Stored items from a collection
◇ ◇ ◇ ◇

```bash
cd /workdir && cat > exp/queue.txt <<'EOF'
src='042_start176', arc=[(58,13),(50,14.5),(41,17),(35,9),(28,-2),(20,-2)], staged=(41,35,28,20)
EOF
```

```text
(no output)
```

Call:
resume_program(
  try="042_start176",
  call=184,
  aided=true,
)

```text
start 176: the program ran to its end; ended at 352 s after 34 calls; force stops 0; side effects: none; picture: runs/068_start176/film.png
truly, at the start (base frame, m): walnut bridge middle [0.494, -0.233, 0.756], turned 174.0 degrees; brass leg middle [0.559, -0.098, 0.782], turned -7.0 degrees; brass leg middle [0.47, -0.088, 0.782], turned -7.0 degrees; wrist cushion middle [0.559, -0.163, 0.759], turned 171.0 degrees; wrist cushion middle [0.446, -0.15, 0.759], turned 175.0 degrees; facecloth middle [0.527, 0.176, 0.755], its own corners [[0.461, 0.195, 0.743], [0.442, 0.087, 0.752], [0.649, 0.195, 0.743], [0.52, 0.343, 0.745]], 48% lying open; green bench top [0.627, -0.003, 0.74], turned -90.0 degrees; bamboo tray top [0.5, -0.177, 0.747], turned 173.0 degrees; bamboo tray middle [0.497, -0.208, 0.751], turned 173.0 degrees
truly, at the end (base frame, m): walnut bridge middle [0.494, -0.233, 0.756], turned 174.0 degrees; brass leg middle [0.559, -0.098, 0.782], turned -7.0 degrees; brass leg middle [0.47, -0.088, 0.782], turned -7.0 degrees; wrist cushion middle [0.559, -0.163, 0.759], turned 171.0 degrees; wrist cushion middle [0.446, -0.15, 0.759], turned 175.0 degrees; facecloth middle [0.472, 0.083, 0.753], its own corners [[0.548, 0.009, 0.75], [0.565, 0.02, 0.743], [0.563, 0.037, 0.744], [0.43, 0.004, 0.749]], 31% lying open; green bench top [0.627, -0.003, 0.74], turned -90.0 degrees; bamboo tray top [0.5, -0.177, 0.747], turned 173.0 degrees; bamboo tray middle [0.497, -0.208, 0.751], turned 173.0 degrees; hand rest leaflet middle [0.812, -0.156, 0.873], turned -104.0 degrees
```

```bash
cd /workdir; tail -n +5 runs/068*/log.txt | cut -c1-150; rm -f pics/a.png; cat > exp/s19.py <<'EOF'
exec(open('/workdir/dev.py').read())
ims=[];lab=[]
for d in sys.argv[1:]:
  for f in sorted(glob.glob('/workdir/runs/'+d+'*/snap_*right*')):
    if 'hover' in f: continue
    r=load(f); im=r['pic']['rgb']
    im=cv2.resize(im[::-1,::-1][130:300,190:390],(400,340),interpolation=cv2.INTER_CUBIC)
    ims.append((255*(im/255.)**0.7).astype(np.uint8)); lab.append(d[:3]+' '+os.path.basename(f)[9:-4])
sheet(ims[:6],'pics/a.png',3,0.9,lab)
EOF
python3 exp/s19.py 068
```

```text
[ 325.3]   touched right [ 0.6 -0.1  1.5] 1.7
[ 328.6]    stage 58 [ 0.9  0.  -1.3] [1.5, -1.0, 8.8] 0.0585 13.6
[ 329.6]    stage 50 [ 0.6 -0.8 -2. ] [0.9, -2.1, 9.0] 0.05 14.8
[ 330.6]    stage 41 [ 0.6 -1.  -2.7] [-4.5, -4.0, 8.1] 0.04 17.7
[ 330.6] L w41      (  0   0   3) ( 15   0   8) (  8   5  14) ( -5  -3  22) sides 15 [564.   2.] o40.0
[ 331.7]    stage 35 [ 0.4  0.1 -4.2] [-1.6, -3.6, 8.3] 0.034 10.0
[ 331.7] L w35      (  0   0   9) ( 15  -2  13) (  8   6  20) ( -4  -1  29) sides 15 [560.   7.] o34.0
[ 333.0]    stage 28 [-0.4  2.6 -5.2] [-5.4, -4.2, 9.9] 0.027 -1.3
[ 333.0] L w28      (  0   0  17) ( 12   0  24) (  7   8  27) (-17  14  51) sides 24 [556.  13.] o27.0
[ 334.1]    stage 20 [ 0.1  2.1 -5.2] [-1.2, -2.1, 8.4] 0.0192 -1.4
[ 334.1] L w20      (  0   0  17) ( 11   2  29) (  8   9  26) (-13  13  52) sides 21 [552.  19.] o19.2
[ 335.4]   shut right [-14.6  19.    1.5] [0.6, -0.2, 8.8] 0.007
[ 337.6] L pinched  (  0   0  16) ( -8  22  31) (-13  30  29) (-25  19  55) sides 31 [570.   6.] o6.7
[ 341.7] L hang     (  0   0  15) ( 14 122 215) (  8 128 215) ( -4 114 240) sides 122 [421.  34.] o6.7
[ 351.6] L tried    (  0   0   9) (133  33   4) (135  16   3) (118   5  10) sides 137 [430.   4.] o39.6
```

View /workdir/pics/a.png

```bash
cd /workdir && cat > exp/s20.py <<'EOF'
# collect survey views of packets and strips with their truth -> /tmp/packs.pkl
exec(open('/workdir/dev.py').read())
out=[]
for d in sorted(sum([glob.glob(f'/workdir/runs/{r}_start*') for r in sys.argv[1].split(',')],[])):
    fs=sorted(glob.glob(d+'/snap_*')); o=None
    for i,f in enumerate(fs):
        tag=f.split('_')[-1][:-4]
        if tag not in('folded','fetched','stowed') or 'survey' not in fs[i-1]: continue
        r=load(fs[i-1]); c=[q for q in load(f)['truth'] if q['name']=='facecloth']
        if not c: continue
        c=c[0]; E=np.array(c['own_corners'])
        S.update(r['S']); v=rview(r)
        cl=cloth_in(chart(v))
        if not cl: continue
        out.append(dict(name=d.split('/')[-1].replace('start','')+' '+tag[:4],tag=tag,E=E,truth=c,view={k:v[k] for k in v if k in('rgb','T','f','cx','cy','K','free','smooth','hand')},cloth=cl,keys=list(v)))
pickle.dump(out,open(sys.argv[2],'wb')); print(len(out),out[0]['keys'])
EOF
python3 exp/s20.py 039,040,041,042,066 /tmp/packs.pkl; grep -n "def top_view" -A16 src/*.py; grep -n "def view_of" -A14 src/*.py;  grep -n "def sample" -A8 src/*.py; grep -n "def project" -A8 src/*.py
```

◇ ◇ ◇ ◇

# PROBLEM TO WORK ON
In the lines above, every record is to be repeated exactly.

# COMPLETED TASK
```bash
cd /workdir && cat > exp/queue.txt <<'EOF'
src='042_start176', arc=[(58,13),(50,14.5),(41,17),(35,9),(28,-2),(20,-2)], staged=(41,35,28,20)
EOF
```

```text
(no output)
```

Call:
resume_program(
  try="042_start176",
  call=184,
  aided=true,
)

```text
start 176: the program ran to its end; ended at 352 s after 34 calls; force stops 0; side effects: none; picture: runs/068_start176/film.png
truly, at the start (base frame, m): walnut bridge middle [0.494, -0.233, 0.756], turned 174.0 degrees; brass leg middle [0.559, -0.098, 0.782], turned -7.0 degrees; brass leg middle [0.47, -0.088, 0.782], turned -7.0 degrees; wrist cushion middle [0.559, -0.163, 0.759], turned 171.0 degrees; wrist cushion middle [0.446, -0.15, 0.759], turned 175.0 degrees; facecloth middle [0.527, 0.176, 0.755], its own corners [[0.461, 0.195, 0.743], [0.442, 0.087, 0.752], [0.649, 0.195, 0.743], [0.52, 0.343, 0.745]], 48% lying open; green bench top [0.627, -0.003, 0.74], turned -90.0 degrees; bamboo tray top [0.5, -0.177, 0.747], turned 173.0 degrees; bamboo tray middle [0.497, -0.208, 0.751], turned 173.0 degrees
truly, at the end (base frame, m): walnut bridge middle [0.494, -0.233, 0.756], turned 174.0 degrees; brass leg middle [0.559, -0.098, 0.782], turned -7.0 degrees; brass leg middle [0.47, -0.088, 0.782], turned -7.0 degrees; wrist cushion middle [0.559, -0.163, 0.759], turned 171.0 degrees; wrist cushion middle [0.446, -0.15, 0.759], turned 175.0 degrees; facecloth middle [0.472, 0.083, 0.753], its own corners [[0.548, 0.009, 0.75], [0.565, 0.02, 0.743], [0.563, 0.037, 0.744], [0.43, 0.004, 0.749]], 31% lying open; green bench top [0.627, -0.003, 0.74], turned -90.0 degrees; bamboo tray top [0.5, -0.177, 0.747], turned 173.0 degrees; bamboo tray middle [0.497, -0.208, 0.751], turned 173.0 degrees; hand rest leaflet middle [0.812, -0.156, 0.873], turned -104.0 degrees
```

```bash
cd /workdir; tail -n +5 runs/068*/log.txt | cut -c1-150; rm -f pics/a.png; cat > exp/s19.py <<'EOF'
exec(open('/workdir/dev.py').read())
ims=[];lab=[]
for d in sys.argv[1:]:
  for f in sorted(glob.glob('/workdir/runs/'+d+'*/snap_*right*')):
    if 'hover' in f: continue
    r=load(f); im=r['pic']['rgb']
    im=cv2.resize(im[::-1,::-1][130:300,190:390],(400,340),interpolation=cv2.INTER_CUBIC)
    ims.append((255*(im/255.)**0.7).astype(np.uint8)); lab.append(d[:3]+' '+os.path.basename(f)[9:-4])
sheet(ims[:6],'pics/a.png',3,0.9,lab)
EOF
python3 exp/s19.py 068
```

```text
[ 325.3]   touched right [ 0.6 -0.1  1.5] 1.7
[ 328.6]    stage 58 [ 0.9  0.  -1.3] [1.5, -1.0, 8.8] 0.0585 13.6
[ 329.6]    stage 50 [ 0.6 -0.8 -2. ] [0.9, -2.1, 9.0] 0.05 14.8
[ 330.6]    stage 41 [ 0.6 -1.  -2.7] [-4.5, -4.0, 8.1] 0.04 17.7
[ 330.6] L w41      (  0   0   3) ( 15   0   8) (  8   5  14) ( -5  -3  22) sides 15 [564.   2.] o40.0
[ 331.7]    stage 35 [ 0.4  0.1 -4.2] [-1.6, -3.6, 8.3] 0.034 10.0
[ 331.7] L w35      (  0   0   9) ( 15  -2  13) (  8   6  20) ( -4  -1  29) sides 15 [560.   7.] o34.0
[ 333.0]    stage 28 [-0.4  2.6 -5.2] [-5.4, -4.2, 9.9] 0.027 -1.3
[ 333.0] L w28      (  0   0  17) ( 12   0  24) (  7   8  27) (-17  14  51) sides 24 [556.  13.] o27.0
[ 334.1]    stage 20 [ 0.1  2.1 -5.2] [-1.2, -2.1, 8.4] 0.0192 -1.4
[ 334.1] L w20      (  0   0  17) ( 11   2  29) (  8   9  26) (-13  13  52) sides 21 [552.  19.] o19.2
[ 335.4]   shut right [-14.6  19.    1.5] [0.6, -0.2, 8.8] 0.007
[ 337.6] L pinched  (  0   0  16) ( -8  22  31) (-13  30  29) (-25  19  55) sides 31 [570.   6.] o6.7
[ 341.7] L hang     (  0   0  15) ( 14 122 215) (  8 128 215) ( -4 114 240) sides 122 [421.  34.] o6.7
[ 351.6] L tried    (  0   0   9) (133  33   4) (135  16   3) (118   5  10) sides 137 [430.   4.] o39.6
```

View /workdir/pics/a.png

```bash
cd /workdir && cat > exp/s20.py <<'EOF'
# collect survey views of packets and strips with their truth -> /tmp/packs.pkl
exec(open('/workdir/dev.py').read())
out=[]
for d in sorted(sum([glob.glob(f'/workdir/runs/{r}_start*') for r in sys.argv[1].split(',')],[])):
    fs=sorted(glob.glob(d+'/snap_*')); o=None
    for i,f in enumerate(fs):
        tag=f.split('_')[-1][:-4]
        if tag not in('folded','fetched','stowed') or 'survey' not in fs[i-1]: continue
        r=load(fs[i-1]); c=[q for q in load(f)['truth'] if q['name']=='facecloth']
        if not c: continue
        c=c[0]; E=np.array(c['own_corners'])
        S.update(r['S']); v=rview(r)
        cl=cloth_in(chart(v))
        if not cl: continue
        out.append(dict(name=d.split('/')[-1].replace('start','')+' '+tag[:4],tag=tag,E=E,truth=c,view={k:v[k] for k in v if k in('rgb','T','f','cx','cy','K','free','smooth','hand')},cloth=cl,keys=list(v)))
pickle.dump(out,open(sys.argv[2],'wb')); print(len(out),out[0]['keys'])
EOF
python3 exp/s20.py 039,040,041,042,066 /tmp/packs.pkl; grep -n "def top_view" -A16 src/*.py; grep -n "def view_of" -A14 src/*.py;  grep -n "def sample" -A8 src/*.py; grep -n "def project" -A8 src/*.py
```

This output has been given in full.